The guys at the gate of Caterham tip ask for a utility bill to confirm that you’re allowed to dump there. (Well, only when it’s busy, it seems.) To them, a location is the only important fact that’s been asserted—who I am, or indeed whether that utility bill matches anything else about me or my car, are unimportant. At the supermarket checkout, the young-looking booze buyer will only be troubled for something featuring a date of birth, and so on.

The tokens we use to give that degree of proof don’t have to be physical bits of paper, of course. We can memorise PIN numbers, or be asked for known facts about our previous transactions which only we’d be likely to know the answers to. We can set up “shared secrets” in advance so that only we will know the answer when challenged by our remote interlocutor.

We can have combinations of things used together—to see my bank statements online I now have to put my bank card into a reader the bank have sent me, pass a challenge, and then enter a result online. Sure, if you have my card, my reader, know my PIN and at the same time can open a session of my online banking you are me, at least as far as my bank is concerned. But that’s a lot of hardware and effort, and reasonably proportionate to the stakes involved, I’d say. We talk of “something you have and something you know” as a basic type of multi-factor authentication, or “something you have, something you know and something you are” if we add in a biometric component.

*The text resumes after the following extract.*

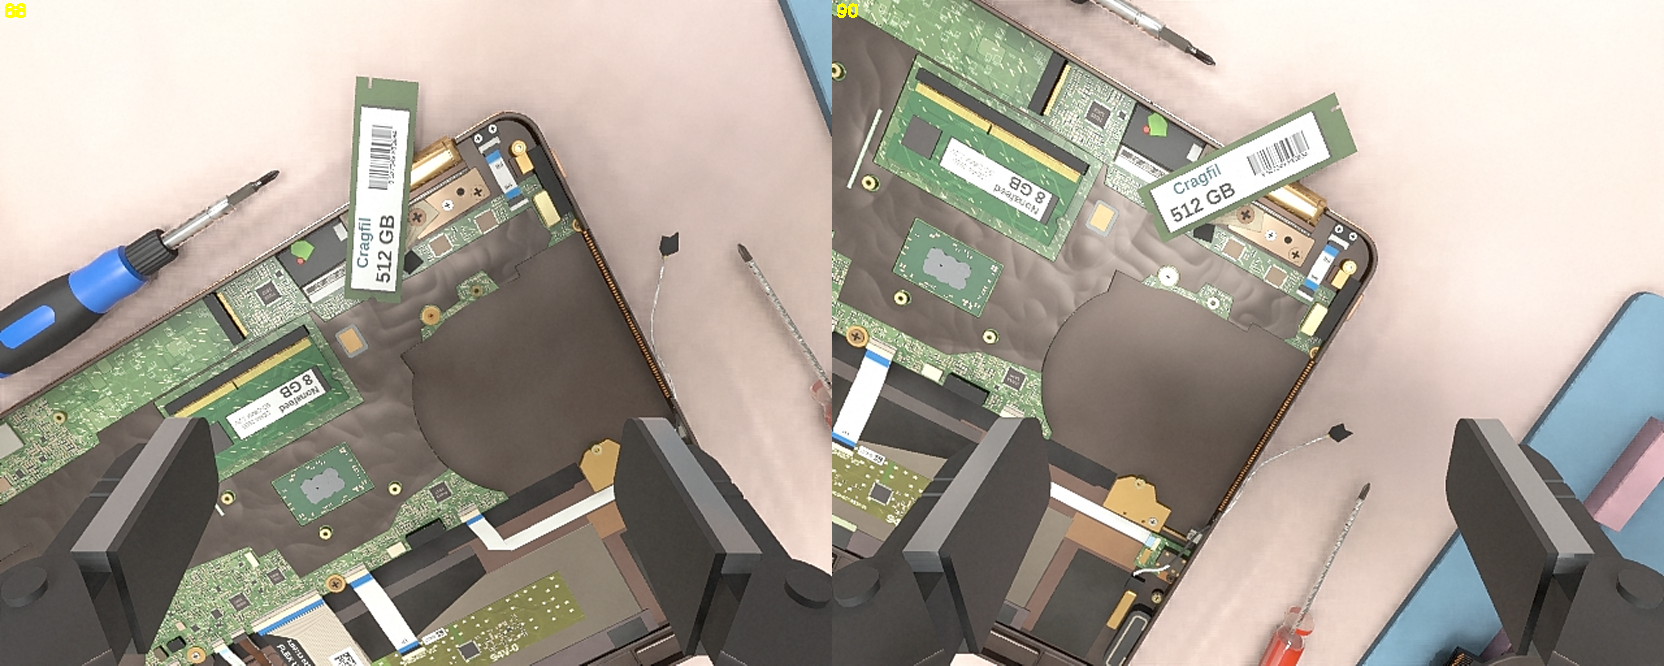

You see the point?—there isn’t really any proving going on. Just an exchange of information that gives a certain level of assurance, upon which trust can then be built. Sometimes it’s done well. And sometimes it’s not. Sometimes the requests for “proof” information are proportionate to the task being undertaken. And sometimes they’re not. But the request/risk relationship is likely to be quite specific to the task being attempted.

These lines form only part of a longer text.